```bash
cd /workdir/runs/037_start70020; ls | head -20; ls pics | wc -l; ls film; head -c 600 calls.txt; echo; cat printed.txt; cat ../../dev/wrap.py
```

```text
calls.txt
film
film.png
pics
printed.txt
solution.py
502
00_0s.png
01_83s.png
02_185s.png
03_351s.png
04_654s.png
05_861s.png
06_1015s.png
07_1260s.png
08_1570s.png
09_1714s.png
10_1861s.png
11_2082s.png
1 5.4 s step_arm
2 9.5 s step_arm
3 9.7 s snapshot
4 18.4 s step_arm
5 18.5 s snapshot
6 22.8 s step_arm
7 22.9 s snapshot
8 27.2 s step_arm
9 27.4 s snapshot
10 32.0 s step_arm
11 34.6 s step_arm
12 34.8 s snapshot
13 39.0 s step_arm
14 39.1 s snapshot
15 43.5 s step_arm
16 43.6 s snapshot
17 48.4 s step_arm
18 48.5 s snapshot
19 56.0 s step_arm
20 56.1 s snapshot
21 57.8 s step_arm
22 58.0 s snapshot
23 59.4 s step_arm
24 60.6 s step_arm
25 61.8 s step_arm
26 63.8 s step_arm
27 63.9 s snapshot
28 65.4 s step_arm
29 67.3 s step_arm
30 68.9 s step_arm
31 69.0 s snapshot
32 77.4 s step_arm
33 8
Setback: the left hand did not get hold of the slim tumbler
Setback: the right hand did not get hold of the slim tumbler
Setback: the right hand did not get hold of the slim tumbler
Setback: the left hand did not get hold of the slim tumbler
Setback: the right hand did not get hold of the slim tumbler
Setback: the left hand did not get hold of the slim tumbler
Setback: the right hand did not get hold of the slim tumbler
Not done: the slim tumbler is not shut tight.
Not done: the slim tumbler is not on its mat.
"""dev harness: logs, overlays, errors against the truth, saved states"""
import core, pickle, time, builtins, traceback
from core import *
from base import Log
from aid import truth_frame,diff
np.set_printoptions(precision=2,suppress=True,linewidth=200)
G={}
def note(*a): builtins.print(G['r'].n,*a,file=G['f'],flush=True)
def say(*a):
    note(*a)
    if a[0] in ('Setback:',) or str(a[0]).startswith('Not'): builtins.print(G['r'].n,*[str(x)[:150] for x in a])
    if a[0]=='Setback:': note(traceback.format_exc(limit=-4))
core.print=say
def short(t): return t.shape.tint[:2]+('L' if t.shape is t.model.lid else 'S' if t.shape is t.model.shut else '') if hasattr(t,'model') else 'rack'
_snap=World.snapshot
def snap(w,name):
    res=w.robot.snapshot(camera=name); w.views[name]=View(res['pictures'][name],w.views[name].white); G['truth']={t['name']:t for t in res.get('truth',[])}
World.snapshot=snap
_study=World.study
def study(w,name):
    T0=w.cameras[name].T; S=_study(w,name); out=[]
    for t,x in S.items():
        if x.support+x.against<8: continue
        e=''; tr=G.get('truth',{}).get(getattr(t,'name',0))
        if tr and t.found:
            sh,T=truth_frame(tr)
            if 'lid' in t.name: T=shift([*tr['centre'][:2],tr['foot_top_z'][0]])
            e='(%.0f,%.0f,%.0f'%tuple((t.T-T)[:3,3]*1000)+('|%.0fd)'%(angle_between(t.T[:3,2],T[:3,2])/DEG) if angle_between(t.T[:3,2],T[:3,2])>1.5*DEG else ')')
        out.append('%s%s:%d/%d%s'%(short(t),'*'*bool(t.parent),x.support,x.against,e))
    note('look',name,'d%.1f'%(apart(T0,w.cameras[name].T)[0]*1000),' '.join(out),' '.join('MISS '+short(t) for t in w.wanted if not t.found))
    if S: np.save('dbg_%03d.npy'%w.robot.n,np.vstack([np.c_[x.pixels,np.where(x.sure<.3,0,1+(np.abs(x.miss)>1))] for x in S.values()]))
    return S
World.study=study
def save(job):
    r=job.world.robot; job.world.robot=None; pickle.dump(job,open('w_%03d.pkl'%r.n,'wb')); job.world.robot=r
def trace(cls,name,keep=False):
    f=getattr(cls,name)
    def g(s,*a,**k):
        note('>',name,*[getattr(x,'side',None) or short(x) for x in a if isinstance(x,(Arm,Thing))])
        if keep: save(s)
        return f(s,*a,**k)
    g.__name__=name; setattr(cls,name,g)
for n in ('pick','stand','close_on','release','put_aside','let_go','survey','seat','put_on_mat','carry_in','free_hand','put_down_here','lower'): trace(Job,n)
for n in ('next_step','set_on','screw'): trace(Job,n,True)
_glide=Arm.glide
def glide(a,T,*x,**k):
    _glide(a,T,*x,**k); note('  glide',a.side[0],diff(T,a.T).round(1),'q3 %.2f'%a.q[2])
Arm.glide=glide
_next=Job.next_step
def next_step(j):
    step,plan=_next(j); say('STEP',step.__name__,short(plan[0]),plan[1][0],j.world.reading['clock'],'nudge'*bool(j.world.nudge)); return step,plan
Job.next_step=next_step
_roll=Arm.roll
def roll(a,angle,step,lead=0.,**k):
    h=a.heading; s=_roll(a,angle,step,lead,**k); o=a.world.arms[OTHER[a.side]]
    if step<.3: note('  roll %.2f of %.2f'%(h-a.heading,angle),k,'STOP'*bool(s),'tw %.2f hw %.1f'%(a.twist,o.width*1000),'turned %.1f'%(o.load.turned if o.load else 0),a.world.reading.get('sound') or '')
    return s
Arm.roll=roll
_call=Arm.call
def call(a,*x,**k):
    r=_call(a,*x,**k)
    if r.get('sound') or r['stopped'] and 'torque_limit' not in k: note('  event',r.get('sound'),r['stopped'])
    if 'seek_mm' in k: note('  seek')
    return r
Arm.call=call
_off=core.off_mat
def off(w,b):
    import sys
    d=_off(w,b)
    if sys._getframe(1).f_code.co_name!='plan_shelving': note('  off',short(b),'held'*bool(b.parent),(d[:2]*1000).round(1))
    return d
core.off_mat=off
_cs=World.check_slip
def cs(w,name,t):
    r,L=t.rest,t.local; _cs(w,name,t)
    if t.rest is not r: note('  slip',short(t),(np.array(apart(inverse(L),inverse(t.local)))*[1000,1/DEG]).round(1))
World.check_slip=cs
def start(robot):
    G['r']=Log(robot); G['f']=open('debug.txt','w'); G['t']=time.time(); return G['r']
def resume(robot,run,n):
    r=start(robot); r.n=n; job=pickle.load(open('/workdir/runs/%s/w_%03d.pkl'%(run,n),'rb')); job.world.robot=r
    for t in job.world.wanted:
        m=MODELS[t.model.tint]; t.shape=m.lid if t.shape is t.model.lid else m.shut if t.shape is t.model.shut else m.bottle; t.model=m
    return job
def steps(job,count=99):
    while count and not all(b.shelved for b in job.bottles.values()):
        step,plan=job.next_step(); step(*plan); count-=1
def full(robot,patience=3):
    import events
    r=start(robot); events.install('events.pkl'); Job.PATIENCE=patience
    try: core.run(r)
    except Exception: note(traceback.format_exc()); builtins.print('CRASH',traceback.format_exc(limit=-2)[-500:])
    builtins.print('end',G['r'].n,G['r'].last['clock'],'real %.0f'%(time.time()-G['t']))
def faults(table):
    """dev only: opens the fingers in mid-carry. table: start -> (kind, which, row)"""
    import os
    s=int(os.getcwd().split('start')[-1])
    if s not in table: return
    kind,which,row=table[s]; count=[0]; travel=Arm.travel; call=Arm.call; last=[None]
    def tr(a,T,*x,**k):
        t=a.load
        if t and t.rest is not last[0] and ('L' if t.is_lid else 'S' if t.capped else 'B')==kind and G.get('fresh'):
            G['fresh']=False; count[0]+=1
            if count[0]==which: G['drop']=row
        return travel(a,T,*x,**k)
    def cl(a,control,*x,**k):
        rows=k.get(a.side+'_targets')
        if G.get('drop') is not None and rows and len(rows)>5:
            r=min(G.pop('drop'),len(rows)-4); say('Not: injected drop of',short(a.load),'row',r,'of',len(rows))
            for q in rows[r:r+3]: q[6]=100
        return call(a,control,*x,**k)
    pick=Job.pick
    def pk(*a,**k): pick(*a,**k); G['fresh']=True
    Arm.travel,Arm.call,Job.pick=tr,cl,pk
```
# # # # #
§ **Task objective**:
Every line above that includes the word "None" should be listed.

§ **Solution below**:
    r=job.world.robot; job.world.robot=None; pickle.dump(job,open('w_%03d.pkl'%r.n,'wb')); job.world.robot=r
        note('>',name,*[getattr(x,'side',None) or short(x) for x in a if isinstance(x,(Arm,Thing))])
    kind,which,row=table[s]; count=[0]; travel=Arm.travel; call=Arm.call; last=[None]
        if G.get('drop') is not None and rows and len(rows)>5:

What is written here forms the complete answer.